The last time she talked in the immediate terms about buying a house was in 2021, when the sale she was working on fell though and she was unemployed so it was a "when I'm back in a position to look I'll start looking again." Since then I've occasionally asked her how she's doing on the house buying front and she's been like "oh I'm getting there financially" but hasn't mentioned anything concrete.
She didn't tell us she was looking at places. She didn't tell us she had put in an offer. She told us when the offer was finalised. A week AFTER she emailed the letting agent about getting out of her part of the lease. And, it increasingly feels like, only because the letting agent's response was that we had to agree to change the lease.
The letting agent's response (which our housemate obviously didn't copy us into; we had to follow up separately and they copied us into the email chain) also includes that when we change the lease, they're empowered to change the rent, quote, "no cap". Rent was already going up in January - there's no possibility of Sam and I paying her share of the rent.
The really fucking upsetting thing is we're not strangers. This isn't a casual "housemate we found on flatshare" thing. She and Sam have lived together literally their entire adult lives. Me and her have known each other well over a decade. I lived in her and Sam's flat when I was homeless. We were the first people she came out to as trans. We're not super close but I thought we were fucking friends. And she's literally gone out of her way to not talk to us about this for what must have been months while the sale completed - which means she's lied to my face at least once cause I've asked her about her finances in that time (cause she's in a job she hates that she only took to get the house money, so it's like. when we've been commiserating about work stuff I'm often asking 'are you almost free?'). she literally went out of her way to talk to the letting agents before talking to us about putting us in a situation where we could lose our fucking home.

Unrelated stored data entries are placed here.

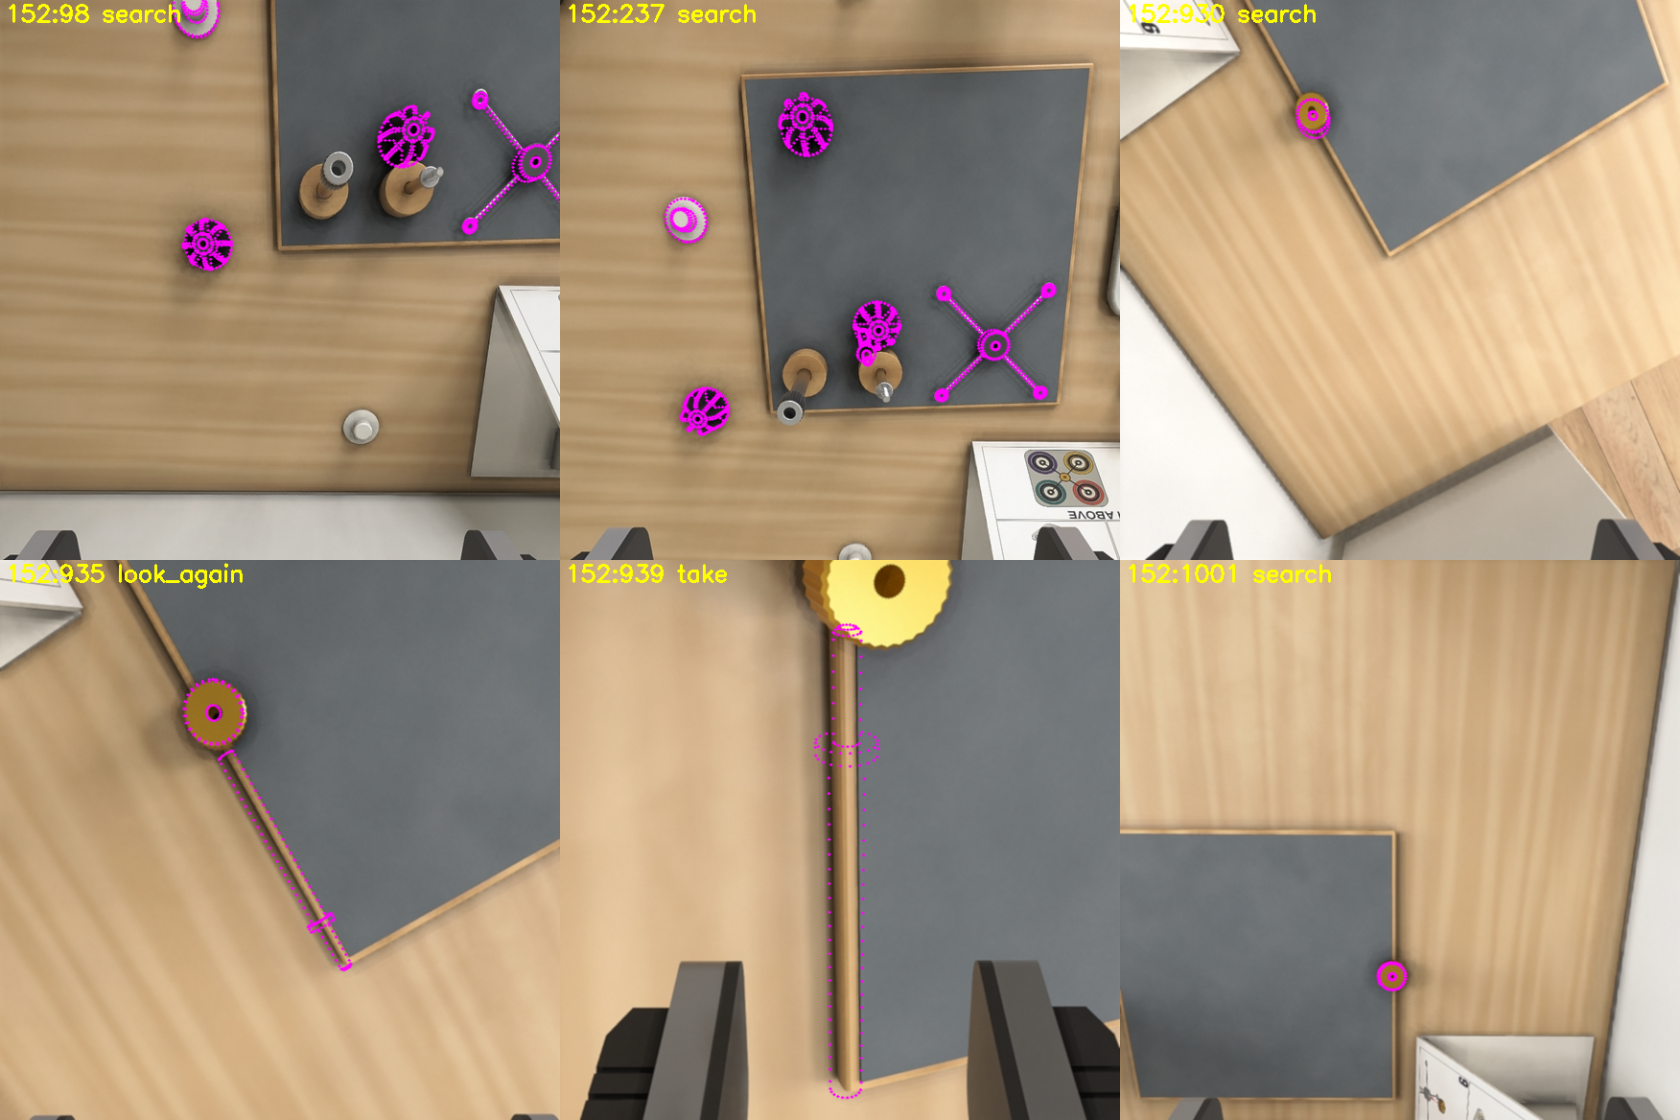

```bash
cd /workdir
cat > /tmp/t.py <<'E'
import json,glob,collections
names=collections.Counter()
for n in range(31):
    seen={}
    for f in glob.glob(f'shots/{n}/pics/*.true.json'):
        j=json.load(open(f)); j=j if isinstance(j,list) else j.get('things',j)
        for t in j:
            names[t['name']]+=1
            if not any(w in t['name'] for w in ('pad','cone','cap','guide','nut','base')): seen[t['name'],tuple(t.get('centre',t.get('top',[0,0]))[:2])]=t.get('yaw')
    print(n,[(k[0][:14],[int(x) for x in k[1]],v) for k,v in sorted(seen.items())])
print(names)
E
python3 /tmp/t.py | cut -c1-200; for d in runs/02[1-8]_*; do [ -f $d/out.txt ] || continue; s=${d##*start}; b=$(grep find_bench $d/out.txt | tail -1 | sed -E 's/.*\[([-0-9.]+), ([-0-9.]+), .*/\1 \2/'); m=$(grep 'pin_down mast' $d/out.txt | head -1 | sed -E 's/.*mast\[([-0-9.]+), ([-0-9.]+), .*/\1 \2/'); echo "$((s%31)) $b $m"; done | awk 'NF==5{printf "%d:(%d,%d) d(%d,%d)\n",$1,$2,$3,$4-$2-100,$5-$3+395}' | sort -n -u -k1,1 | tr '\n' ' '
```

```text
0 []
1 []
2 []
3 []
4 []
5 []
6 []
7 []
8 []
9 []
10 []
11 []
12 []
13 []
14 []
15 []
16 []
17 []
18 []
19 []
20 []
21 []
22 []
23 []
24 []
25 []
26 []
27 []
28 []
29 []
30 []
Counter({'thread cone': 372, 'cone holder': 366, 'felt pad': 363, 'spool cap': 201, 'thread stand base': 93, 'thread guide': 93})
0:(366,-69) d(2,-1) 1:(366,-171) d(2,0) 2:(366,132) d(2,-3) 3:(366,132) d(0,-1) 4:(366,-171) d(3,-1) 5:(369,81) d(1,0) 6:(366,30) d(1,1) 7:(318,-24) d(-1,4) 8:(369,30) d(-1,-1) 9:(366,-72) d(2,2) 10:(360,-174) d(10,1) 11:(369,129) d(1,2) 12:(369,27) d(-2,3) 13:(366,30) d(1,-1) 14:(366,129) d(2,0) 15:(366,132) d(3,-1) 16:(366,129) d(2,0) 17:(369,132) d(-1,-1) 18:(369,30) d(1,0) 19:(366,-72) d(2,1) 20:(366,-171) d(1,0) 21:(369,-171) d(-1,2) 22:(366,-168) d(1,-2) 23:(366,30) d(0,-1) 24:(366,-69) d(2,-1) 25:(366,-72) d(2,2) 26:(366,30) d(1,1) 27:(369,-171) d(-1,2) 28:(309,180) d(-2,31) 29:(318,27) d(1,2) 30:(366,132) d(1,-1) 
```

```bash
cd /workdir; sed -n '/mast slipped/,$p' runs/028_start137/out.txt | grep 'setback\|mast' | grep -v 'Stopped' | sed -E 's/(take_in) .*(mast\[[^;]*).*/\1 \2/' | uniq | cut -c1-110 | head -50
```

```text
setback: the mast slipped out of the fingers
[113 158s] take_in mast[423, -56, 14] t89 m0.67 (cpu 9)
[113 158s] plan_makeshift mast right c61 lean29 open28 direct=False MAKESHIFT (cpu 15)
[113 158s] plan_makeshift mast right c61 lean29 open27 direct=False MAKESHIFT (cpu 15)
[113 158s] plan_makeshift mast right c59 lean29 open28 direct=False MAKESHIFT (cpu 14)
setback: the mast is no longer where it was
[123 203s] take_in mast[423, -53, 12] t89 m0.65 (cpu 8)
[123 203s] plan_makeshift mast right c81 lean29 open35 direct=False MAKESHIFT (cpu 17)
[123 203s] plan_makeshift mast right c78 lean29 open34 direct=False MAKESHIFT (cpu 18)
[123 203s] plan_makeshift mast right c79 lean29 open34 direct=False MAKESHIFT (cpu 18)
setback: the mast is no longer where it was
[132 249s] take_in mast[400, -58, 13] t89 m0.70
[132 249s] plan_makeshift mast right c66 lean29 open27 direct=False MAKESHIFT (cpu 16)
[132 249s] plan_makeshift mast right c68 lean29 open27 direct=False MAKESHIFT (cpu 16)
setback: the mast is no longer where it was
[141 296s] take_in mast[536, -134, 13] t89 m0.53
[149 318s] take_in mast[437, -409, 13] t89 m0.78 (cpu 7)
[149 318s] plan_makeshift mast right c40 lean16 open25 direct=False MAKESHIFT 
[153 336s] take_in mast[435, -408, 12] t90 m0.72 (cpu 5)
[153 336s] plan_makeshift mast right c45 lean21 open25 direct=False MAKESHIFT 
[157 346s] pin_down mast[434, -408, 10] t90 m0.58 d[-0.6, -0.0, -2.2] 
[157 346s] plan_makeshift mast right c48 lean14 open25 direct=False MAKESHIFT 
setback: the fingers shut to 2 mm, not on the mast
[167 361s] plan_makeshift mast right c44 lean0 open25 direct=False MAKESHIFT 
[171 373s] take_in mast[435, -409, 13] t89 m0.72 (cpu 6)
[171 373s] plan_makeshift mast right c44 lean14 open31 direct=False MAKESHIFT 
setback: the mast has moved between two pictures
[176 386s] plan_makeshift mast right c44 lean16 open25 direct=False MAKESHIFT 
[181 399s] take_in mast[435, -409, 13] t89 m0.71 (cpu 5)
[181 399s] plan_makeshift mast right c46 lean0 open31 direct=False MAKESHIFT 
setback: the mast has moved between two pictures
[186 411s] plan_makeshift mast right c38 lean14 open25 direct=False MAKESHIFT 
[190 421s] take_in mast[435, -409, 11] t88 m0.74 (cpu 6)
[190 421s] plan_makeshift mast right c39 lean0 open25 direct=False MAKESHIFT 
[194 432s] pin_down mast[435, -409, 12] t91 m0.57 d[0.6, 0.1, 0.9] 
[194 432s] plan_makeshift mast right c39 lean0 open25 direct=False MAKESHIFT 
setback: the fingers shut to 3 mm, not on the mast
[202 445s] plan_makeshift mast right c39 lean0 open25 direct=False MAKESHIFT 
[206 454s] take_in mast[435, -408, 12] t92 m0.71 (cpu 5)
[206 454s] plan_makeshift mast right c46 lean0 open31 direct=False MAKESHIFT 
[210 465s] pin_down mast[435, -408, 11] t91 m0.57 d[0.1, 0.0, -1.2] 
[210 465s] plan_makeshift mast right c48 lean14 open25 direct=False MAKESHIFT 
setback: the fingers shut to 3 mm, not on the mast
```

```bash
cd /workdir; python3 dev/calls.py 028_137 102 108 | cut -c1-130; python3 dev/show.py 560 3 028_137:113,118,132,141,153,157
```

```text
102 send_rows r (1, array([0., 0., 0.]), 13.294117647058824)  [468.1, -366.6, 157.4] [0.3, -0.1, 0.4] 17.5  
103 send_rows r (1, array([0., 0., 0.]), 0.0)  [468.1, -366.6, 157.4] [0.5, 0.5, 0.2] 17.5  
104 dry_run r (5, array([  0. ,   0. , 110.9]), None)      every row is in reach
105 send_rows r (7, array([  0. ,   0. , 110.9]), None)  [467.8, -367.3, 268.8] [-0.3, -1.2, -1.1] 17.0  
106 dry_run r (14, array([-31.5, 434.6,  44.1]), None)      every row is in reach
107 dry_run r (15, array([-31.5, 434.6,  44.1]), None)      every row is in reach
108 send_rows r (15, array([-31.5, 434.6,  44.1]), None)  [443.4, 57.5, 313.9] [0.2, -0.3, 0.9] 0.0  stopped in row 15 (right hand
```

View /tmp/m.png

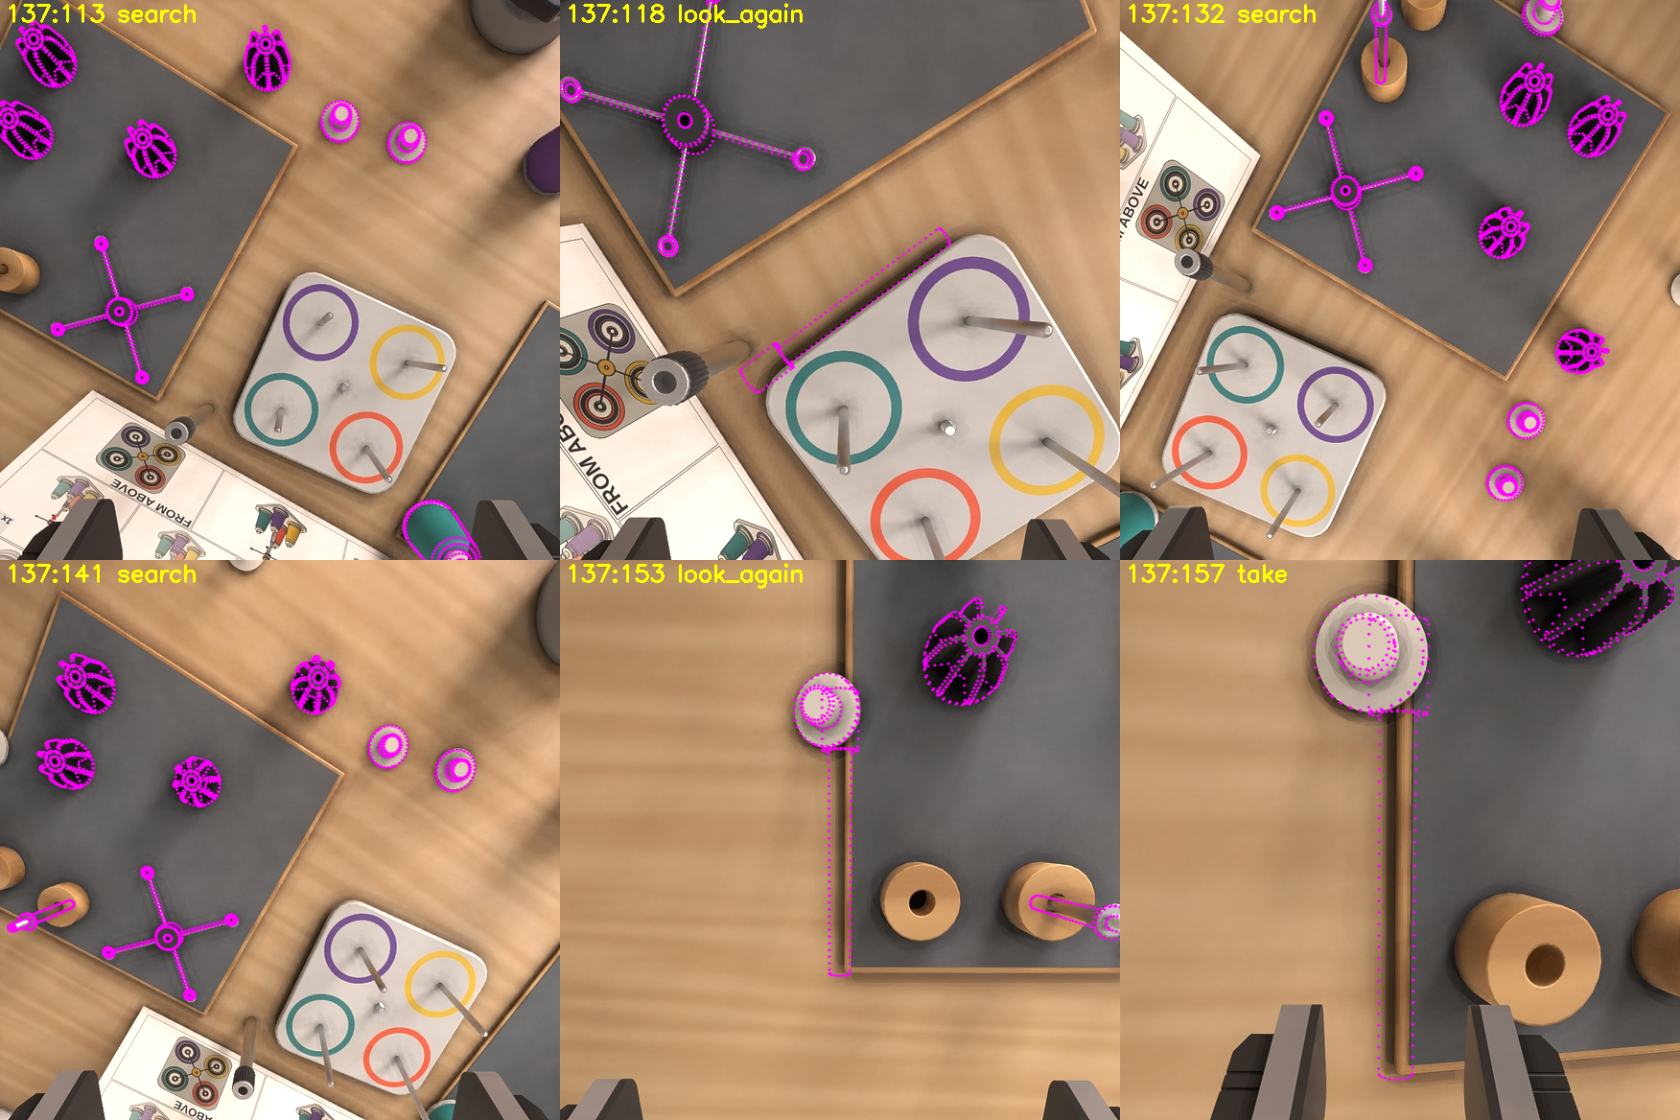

And she keeps. trying. to pretend nothing's happened. Every time I've seen her since then she's not mentioned anything or apologised or anything, she just keeps chatting away and offering hugs and fistbumps like nothing's happened. Like we're still fucking friends.
All it would take for us to still be friends and to be happy for her would have been one fucking sentence in the groupchat like "hey, just put an offer in on a house" or "I'm looking at properties, just so you know, that might happen in the next few months". Like nobody begrudges her for buying a house! It's very cool for her! She's 31 she's worked really hard to get the money I would love to be happy for her! Unfortunately she decided avoiding conflict is more important than giving the people she fucking LIVES WITH (who btw fronted her a month on the rent here while she was unemployed and agreed to take on a larger proportion of the move-in cost back in 2021, if we're still holding ourselves to shit we said 2.5 years ago), so no, you are not entitled to our friendship or to going back to normal.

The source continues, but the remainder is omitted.